I note this interview was conducted prior to the parenting arrangements being changed to a one week on, one week off arrangement. Ms S went on:
Although she engaged well and was able to articulate her views, she was slow to answer or discuss many issues as if considering every response and mindful of not offending anyone or being disloyal. In fact, she stated while discussing her views about the parenting arrangements, that “I don’t want to offend either . . . I don’t want to hurt their feelings”. She remained uncommitted to any one parenting regime and expressed confusion and doubt; “ I feel like I’m mixed . . . I don’t know what to say” although she has not been asked by either parent to make decisions but is nonetheless, aware of the dispute about what regime should be implemented.
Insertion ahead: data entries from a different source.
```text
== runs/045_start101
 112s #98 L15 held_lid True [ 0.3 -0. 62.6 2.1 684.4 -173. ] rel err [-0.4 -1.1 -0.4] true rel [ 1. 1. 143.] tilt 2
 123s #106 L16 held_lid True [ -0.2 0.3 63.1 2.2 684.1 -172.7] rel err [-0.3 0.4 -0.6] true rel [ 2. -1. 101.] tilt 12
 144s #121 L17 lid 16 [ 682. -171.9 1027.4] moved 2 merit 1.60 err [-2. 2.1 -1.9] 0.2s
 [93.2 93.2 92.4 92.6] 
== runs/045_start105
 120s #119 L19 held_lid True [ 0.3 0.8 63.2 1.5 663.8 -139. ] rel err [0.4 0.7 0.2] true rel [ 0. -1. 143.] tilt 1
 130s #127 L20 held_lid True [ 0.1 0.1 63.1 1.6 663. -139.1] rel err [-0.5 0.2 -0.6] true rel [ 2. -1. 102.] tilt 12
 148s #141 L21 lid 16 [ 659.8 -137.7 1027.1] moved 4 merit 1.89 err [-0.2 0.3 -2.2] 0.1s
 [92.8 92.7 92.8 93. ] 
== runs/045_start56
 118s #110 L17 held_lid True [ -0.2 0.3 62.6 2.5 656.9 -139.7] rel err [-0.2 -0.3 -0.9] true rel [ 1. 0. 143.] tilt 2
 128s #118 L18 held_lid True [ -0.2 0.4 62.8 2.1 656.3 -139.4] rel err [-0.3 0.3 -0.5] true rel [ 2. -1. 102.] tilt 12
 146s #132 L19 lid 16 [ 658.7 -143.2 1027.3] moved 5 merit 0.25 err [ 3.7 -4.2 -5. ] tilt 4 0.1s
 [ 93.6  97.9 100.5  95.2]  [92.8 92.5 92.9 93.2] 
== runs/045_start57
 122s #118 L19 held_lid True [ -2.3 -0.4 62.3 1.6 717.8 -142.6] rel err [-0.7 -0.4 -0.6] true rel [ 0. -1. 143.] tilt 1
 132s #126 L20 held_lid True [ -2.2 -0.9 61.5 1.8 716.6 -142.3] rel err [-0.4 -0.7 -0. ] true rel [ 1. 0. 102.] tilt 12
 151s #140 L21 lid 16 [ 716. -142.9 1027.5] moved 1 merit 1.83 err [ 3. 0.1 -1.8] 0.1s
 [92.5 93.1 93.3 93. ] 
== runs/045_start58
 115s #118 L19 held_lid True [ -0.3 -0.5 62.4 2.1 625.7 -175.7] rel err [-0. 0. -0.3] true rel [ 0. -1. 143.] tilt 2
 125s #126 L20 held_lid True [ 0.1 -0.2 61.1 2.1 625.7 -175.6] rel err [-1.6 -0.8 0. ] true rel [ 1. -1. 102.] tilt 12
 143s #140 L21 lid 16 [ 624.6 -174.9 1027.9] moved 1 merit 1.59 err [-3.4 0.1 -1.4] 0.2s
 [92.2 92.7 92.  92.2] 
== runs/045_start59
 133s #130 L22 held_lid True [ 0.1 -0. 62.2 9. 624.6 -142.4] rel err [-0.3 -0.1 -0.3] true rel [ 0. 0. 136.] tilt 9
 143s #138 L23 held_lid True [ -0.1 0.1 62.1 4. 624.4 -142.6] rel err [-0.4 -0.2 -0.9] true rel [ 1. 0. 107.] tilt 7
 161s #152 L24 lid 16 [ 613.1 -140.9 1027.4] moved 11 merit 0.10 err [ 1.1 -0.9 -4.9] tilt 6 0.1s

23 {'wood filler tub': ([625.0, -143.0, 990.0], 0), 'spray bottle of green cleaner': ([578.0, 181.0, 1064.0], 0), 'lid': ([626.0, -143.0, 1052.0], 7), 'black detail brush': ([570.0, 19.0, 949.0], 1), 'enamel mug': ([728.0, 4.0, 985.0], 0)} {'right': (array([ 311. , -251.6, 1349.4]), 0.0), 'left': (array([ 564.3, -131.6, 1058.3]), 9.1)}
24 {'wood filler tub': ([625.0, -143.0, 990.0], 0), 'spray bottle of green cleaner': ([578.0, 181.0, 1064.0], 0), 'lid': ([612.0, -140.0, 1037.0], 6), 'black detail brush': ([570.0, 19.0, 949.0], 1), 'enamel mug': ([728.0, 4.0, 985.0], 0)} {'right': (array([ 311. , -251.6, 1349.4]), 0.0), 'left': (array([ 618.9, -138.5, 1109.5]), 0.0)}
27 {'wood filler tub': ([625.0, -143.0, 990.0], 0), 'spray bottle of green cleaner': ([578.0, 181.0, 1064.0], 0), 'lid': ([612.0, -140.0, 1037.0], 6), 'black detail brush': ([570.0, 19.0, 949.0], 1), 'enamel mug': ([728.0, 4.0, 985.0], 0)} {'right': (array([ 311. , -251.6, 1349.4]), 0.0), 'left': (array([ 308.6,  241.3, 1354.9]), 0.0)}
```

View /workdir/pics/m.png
She perceives the current arrangement as fair for the parents as they each “get the same time”.[47]
[47] Affidavit sworn on 27 April 2012 by Ms S, Attachment A – Family Report dated 4 November 2011 at paragraph 15.
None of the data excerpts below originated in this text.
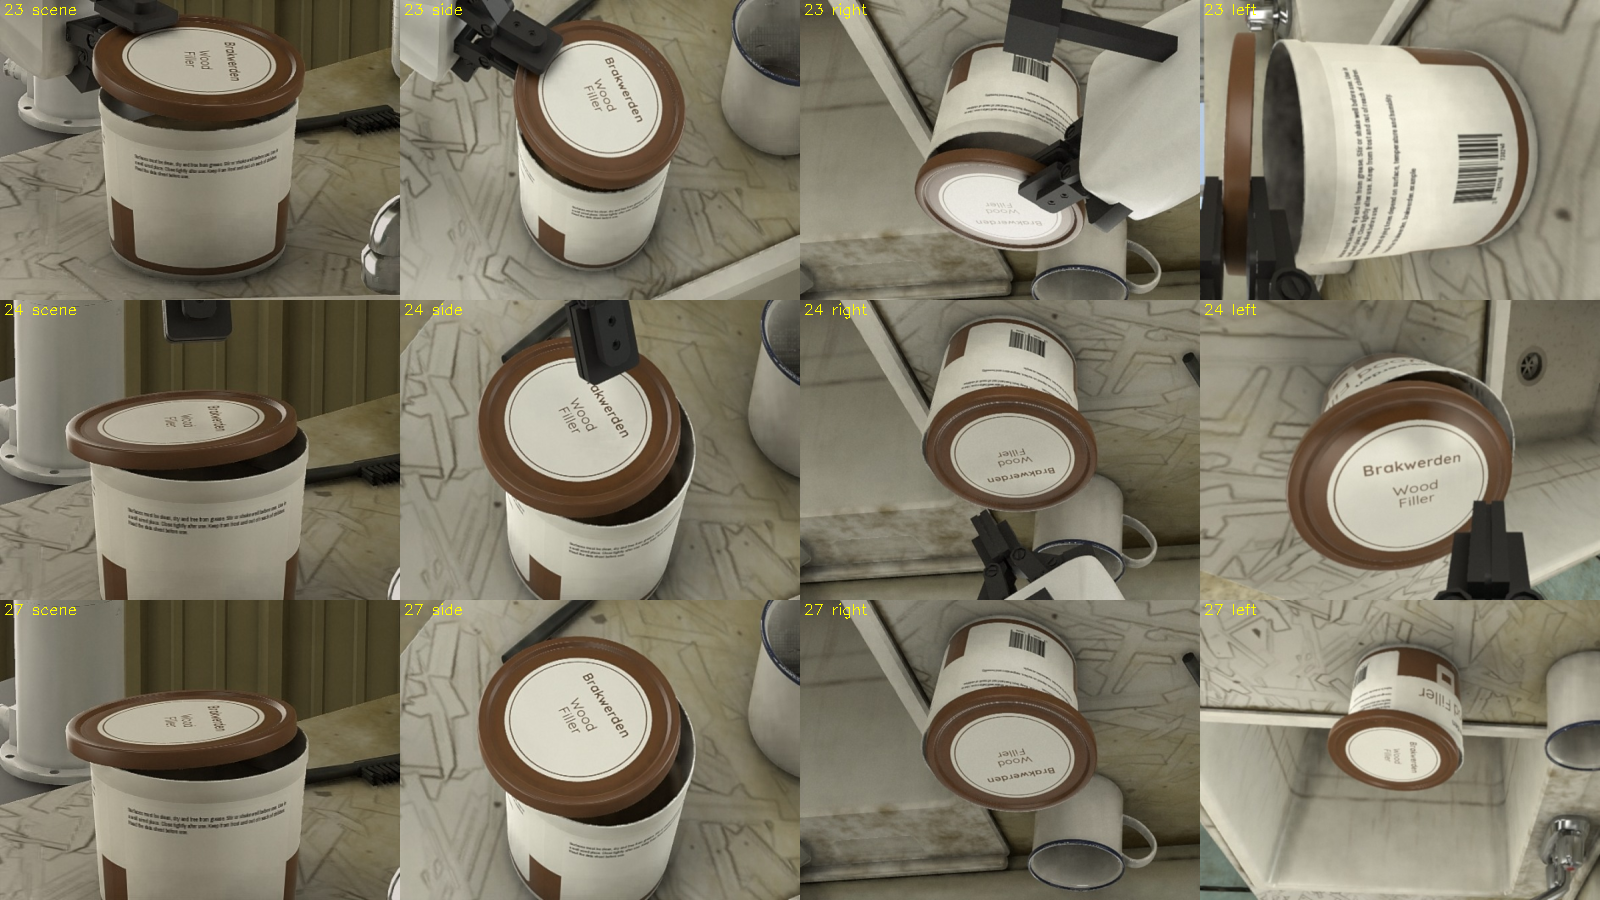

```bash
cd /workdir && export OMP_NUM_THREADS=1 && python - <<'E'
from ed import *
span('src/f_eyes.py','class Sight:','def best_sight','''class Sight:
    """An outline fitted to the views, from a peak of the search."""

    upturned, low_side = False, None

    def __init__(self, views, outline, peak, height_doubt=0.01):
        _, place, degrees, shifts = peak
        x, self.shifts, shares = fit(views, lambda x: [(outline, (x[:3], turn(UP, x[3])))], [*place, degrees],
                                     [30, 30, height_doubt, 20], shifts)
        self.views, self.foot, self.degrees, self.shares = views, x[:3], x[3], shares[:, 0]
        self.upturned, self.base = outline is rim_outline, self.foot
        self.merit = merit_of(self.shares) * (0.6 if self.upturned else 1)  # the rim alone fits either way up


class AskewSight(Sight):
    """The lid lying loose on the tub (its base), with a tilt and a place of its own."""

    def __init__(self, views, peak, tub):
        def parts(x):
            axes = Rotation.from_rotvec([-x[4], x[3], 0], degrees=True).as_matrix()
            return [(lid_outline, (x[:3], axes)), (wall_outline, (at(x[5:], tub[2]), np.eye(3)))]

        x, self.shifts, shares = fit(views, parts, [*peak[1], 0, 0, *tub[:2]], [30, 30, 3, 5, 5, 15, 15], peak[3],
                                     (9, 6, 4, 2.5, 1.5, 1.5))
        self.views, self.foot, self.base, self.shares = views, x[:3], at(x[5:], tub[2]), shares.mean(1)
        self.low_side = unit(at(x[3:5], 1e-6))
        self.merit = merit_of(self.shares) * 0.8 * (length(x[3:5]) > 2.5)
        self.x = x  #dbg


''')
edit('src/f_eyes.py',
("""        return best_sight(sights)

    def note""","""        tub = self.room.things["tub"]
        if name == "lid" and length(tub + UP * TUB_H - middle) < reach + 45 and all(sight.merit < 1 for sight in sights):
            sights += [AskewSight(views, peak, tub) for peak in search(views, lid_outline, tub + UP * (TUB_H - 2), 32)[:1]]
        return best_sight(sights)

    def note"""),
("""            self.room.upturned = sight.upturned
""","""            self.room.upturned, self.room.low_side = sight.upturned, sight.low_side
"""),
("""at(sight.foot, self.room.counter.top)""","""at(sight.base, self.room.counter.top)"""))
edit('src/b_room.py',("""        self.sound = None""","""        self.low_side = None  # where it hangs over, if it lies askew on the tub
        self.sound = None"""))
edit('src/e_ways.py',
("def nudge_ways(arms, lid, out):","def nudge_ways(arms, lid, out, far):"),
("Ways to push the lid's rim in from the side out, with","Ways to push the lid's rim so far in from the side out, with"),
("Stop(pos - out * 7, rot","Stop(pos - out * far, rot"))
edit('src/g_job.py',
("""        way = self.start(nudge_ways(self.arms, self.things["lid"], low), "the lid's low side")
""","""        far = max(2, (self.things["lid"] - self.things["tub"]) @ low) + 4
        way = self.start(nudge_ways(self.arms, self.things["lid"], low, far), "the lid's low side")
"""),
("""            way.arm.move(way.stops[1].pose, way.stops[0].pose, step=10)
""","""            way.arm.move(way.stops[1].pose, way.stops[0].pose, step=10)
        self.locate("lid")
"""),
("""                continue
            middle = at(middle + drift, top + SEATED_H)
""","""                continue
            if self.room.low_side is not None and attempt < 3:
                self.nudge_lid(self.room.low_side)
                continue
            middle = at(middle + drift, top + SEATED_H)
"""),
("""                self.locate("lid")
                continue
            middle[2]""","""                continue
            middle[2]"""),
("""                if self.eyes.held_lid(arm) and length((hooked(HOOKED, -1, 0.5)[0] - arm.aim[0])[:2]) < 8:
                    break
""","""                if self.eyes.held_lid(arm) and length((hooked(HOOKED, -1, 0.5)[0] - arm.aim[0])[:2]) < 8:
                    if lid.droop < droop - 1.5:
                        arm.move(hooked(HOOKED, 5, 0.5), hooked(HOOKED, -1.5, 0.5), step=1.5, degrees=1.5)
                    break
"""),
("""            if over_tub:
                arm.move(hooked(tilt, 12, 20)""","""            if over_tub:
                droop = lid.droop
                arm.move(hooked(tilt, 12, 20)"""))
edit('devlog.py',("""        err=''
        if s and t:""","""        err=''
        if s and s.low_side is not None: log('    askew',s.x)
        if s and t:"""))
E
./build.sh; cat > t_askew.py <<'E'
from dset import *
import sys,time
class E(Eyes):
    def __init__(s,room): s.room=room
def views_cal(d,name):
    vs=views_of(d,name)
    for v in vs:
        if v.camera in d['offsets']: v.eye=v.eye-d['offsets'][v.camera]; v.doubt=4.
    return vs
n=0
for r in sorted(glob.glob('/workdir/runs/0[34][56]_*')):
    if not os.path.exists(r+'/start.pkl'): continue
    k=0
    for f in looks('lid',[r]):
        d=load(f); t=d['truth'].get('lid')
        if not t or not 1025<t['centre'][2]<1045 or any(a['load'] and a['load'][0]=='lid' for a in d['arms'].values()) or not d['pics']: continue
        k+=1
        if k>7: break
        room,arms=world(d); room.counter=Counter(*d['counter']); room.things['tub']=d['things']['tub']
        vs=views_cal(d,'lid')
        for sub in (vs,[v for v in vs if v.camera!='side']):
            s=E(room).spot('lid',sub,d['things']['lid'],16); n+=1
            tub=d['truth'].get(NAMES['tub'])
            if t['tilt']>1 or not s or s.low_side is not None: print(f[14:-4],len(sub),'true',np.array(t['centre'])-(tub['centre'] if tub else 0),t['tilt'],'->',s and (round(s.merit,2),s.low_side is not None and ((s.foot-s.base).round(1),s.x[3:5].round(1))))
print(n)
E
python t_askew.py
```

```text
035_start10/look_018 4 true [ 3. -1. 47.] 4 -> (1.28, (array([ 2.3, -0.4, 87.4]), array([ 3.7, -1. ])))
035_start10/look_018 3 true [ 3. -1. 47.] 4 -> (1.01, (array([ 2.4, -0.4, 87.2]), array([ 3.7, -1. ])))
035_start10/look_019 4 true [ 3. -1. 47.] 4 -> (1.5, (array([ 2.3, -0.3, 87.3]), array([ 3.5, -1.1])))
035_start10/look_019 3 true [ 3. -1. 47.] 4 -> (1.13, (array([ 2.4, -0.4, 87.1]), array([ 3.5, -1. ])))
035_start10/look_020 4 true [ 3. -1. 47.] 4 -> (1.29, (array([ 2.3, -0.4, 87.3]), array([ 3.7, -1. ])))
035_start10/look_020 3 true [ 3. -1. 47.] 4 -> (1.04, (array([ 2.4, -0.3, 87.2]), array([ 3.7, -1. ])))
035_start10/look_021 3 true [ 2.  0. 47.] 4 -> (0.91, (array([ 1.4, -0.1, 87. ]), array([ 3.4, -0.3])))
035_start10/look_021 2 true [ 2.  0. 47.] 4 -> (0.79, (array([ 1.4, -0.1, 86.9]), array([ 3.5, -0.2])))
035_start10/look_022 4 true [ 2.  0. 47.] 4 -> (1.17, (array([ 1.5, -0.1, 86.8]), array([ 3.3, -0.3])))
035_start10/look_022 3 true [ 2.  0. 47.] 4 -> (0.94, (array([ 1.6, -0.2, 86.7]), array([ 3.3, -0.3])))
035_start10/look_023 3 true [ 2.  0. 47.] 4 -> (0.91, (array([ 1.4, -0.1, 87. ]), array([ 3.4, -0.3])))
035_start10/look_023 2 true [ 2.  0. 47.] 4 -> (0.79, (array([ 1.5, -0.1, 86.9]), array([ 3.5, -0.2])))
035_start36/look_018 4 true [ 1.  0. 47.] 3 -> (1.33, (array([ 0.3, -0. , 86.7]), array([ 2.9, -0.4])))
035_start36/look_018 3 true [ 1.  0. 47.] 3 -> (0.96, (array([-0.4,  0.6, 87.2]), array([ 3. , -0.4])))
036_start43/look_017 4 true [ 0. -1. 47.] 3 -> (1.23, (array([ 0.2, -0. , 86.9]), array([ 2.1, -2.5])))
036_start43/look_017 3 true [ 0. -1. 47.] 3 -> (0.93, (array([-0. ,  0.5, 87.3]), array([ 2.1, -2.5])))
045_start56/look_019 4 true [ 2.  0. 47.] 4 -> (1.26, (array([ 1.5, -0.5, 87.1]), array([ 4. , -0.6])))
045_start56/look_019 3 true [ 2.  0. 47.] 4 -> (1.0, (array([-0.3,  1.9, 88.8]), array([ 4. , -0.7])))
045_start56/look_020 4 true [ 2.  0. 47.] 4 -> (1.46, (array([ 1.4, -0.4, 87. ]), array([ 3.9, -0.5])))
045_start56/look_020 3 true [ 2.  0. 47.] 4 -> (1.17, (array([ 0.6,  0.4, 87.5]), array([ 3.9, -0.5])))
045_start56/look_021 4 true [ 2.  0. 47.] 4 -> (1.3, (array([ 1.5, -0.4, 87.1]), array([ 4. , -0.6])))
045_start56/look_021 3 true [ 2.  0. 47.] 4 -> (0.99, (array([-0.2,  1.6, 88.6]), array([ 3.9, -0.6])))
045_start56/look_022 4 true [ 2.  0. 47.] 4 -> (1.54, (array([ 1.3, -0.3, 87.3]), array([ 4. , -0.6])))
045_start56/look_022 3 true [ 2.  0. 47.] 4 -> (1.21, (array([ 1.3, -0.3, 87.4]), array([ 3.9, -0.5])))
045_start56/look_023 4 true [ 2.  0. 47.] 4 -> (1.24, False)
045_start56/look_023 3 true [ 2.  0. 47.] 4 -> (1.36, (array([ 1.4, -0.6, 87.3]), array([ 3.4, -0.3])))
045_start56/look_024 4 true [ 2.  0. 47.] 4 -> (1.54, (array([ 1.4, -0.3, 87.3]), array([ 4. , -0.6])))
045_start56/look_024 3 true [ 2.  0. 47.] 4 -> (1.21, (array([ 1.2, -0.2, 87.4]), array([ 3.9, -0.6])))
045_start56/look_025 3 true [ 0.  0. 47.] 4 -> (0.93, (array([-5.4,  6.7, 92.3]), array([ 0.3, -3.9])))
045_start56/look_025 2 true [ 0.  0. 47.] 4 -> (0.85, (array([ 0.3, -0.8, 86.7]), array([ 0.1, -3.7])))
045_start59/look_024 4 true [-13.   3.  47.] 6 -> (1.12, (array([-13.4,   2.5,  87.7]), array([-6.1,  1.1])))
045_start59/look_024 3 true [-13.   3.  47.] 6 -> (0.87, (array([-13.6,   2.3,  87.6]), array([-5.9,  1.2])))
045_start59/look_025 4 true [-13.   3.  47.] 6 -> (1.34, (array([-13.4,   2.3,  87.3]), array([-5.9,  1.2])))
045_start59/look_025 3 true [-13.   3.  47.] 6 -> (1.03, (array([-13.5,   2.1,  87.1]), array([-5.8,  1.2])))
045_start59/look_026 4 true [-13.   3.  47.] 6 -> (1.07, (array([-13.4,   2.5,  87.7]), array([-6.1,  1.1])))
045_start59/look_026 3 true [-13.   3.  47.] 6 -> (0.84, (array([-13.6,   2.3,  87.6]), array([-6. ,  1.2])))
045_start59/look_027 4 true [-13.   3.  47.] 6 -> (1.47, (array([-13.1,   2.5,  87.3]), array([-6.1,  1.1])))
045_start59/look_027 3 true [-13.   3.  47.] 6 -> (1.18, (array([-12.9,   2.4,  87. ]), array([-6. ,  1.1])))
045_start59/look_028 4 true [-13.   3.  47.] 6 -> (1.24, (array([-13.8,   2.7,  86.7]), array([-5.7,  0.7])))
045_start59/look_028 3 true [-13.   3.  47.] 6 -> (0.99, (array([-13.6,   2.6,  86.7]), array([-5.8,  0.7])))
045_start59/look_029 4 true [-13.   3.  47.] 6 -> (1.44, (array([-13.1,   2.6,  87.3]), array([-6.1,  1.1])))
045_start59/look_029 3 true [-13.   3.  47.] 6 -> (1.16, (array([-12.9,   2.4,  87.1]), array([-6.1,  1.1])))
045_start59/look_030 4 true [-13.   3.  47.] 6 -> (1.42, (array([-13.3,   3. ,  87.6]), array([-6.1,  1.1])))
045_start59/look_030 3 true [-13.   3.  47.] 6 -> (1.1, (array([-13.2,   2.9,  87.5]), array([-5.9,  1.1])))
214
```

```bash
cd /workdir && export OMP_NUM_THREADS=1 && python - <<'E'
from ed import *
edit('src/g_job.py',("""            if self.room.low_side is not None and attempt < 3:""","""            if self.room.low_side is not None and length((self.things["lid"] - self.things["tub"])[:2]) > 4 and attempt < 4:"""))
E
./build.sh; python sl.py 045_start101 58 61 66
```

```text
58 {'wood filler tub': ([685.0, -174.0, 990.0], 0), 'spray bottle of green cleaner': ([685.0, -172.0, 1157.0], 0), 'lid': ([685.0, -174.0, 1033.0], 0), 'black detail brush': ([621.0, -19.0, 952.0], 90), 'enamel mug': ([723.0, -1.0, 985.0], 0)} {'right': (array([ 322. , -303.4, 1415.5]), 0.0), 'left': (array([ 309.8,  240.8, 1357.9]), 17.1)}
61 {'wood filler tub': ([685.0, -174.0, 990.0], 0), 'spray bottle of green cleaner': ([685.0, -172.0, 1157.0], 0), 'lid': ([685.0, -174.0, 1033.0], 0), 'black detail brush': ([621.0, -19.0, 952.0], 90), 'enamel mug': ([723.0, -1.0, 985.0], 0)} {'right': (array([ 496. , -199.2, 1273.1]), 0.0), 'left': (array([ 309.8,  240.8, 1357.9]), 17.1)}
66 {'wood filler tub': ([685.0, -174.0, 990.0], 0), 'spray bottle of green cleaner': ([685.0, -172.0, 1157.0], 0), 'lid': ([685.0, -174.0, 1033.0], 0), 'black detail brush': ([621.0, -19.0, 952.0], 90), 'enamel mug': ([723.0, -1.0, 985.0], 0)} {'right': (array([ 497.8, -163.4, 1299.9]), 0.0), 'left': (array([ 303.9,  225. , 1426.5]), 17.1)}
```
She expressed a need for a resolution. According to Ms S:
[X] seemed to have a good relationship with both parents who were able to meet her needs and she felt cared for and nurtured by both. She has a sense of regret, or possibly jealousy, that she does not have her father’s full attention now that he is in a relationship with Ms H with whom he shares his time. “We don’t get as much time with Dad” since Ms H’s introduction about which she was surprised but had accepted.[48]
[48] Affidavit sworn on 27 April 2012 by Ms S, Attachment A – Family Report dated 4 November 2011 at paragraph 17.
Ms S described [Y] as:
a confident and robust child who was able to present her views in a direct and forthright manner and appears to be a bright and intelligent girl. She seems less affected by the emotional burden her sister carries for her parents’ feelings and welfare. However she too is aware of the parental tensions although the parents are conscientious about shielding the child but she notes that “they talk to each other but they are not friendly, they sound a bit plain” and notably “not like they were before”.[49]
[49] Affidavit sworn on 27 April 2012 by Ms S, Attachment A – Family Report dated 4 November 2011 at paragraph 18.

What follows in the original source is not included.